Get Support ASAP - #2 Advice

Support ASAP is #2 on my list of essential advice as you travel on your ASD  journey with your child.

When you are on this journey you may feel deep loneliness. I felt alone although I had support all around me. So, why did I feel alone?

I felt alone because I didn’t feel that my son was understood. I didn't feel that I was understood. I tried very hard to explain that Joseph’s meltdowns came from his fear and sensory overload. I experienced looks of judgment and advice on how to discipline my son. 

I had family and friends who were very understanding, but when Joseph would have a meltdown or extreme fears, I was left trying to keep him calm. Many times my husband and I would avoid going out in public or traveling because we feared that it would be too much for Joseph and too stressful for us.  

I learned as much as I could to help my son. I thought if I could figure out what was causing his meltdowns then I could help prevent them. There was a lot of trial and error and feelings of isolation during this period of our autism journey. 

I finally found support in other parents who were struggling and desperate to find ways to help their children. I began attending autism conferences with my husband to find resources. I was filled with unexpected gratitude as I found deep support and friendship from other parents who seemed to understand my pain. 

I decided that I wanted other parents to experience what I had found through love and support. I founded our very first local support group. I wanted other parents, teachers, or anyone who was looking for help to gather together and find comfort. I hoped we would not only be discussing therapies but also how to get through the hard days.

Finding others who were in deep grief and pain to share how I really felt changed my life. It gave me great insight to not only my own story but how others that I met were dealing with what fate had dealt us. 

Some of our discussions were deep and healing while others stayed surface level. I noticed that some parents who attended were only there to find solutions, some were in deep denial, and some were barely getting by. I saw myself in all the faces that I met.

The greatest lesson was that we all needed each other and we were part of the human experience that is most difficult—Pain.

It didn’t matter where we were on our autism parenting journey. We were all parents who deeply loved our children. We only wanted what all parents want….for our children to live happy independent lives. 

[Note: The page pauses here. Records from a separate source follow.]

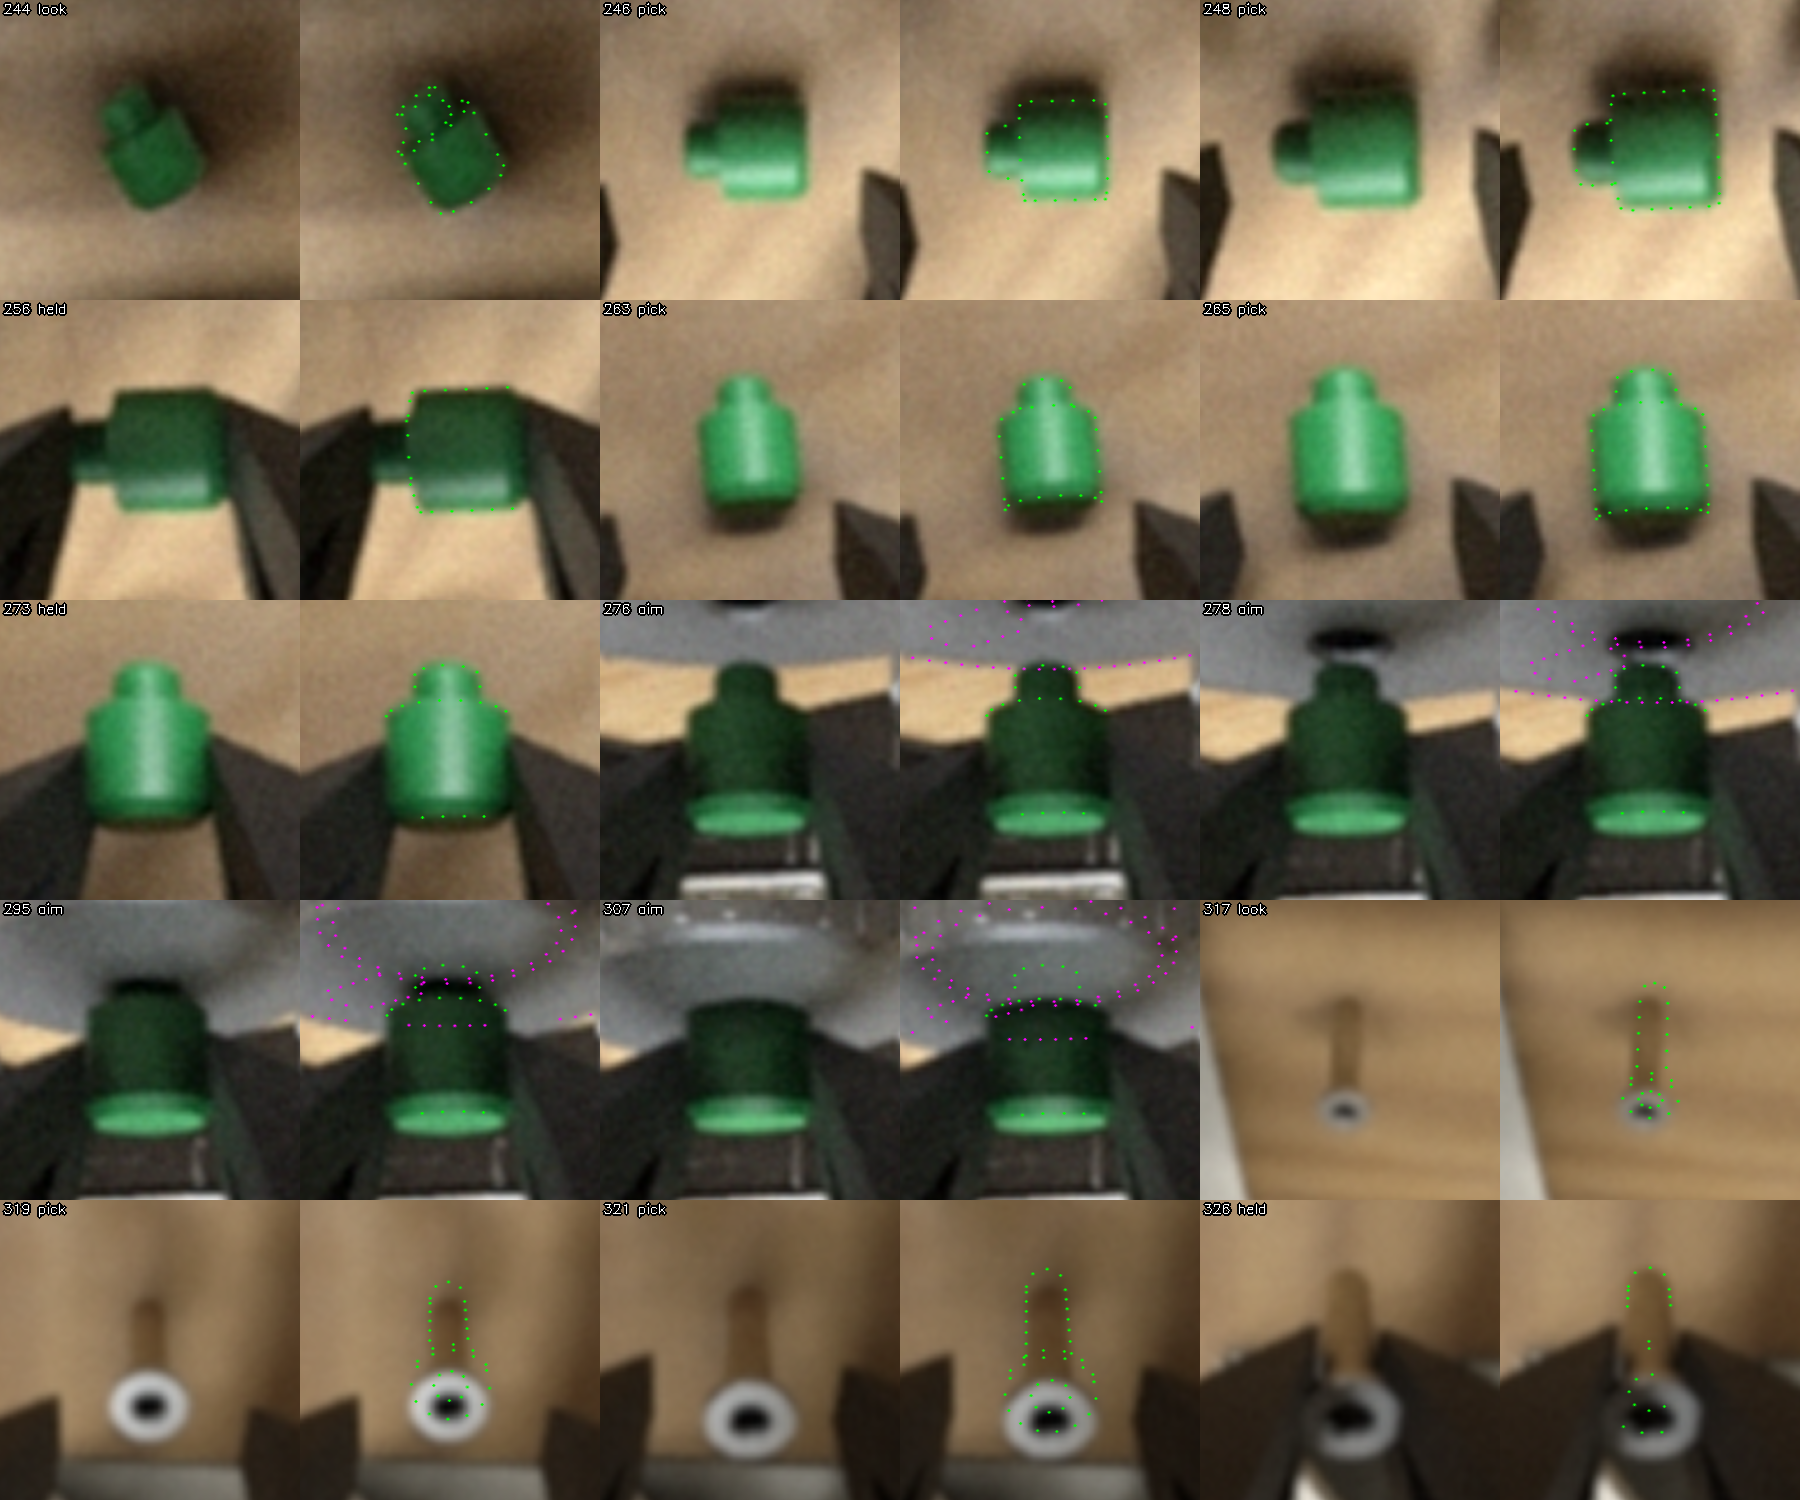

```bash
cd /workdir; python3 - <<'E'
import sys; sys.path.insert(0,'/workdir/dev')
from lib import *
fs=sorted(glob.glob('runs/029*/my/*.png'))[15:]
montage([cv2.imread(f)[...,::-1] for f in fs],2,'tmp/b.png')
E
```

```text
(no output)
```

I learned that without support, I would not be able to help my son. I now know that I would not have been able to help myself. Support is to advocate, back, and to help uphold which is exactly what we all need. 

Research has shown that your well-being, better coping skills, and a longer and healthier life are all benefits of having a strong support system.

Even with knowing the importance of finding support, many mother guides that I have spoken to do not have a strong support system in place. 

Why? Some mother guides don’t know where to find support depending on where they live. I also have seen that, although it is very obvious to me, they aren’t aware that they need support. They are too busy searching for answers for their children that they do not look up to catch a breath. 

I am very passionate about finding love and support for yourself so that you can take a breath. A deep breath of healing joy.

Where To Find Support:

  1. Family and Friends: Don’t be afraid to ask for help. In our book A Mother’s Guide Through Autism, I talk about asking for help as if it were a prayer. I had often felt that I didn’t want to ask for help because I was showing weakness. Asking for help is an action of strength. When you ask for help, you are allowing yourself to be vulnerable. That is beautiful. Those that help us will also benefit from this experience. It is win-win when we give ourselves permission to ask for help.

  2. Community: Seek support from your local support groups. You can try a few groups and choose one that fits your needs. If you are in a rural location like I am, consider starting one in your area. This will open up a huge network of resources, hope, and great friendships. 

  3. Online support groups. There are many online support groups available which is wonderful for all of us. I began an online support group, Mother Guide Through Autism, which is a private FaceBook group. It is a community that shares resources, hope, and inspiration. The intention is to uplift each other in a safe space. 

My hope is that you find love and support on your autism journey.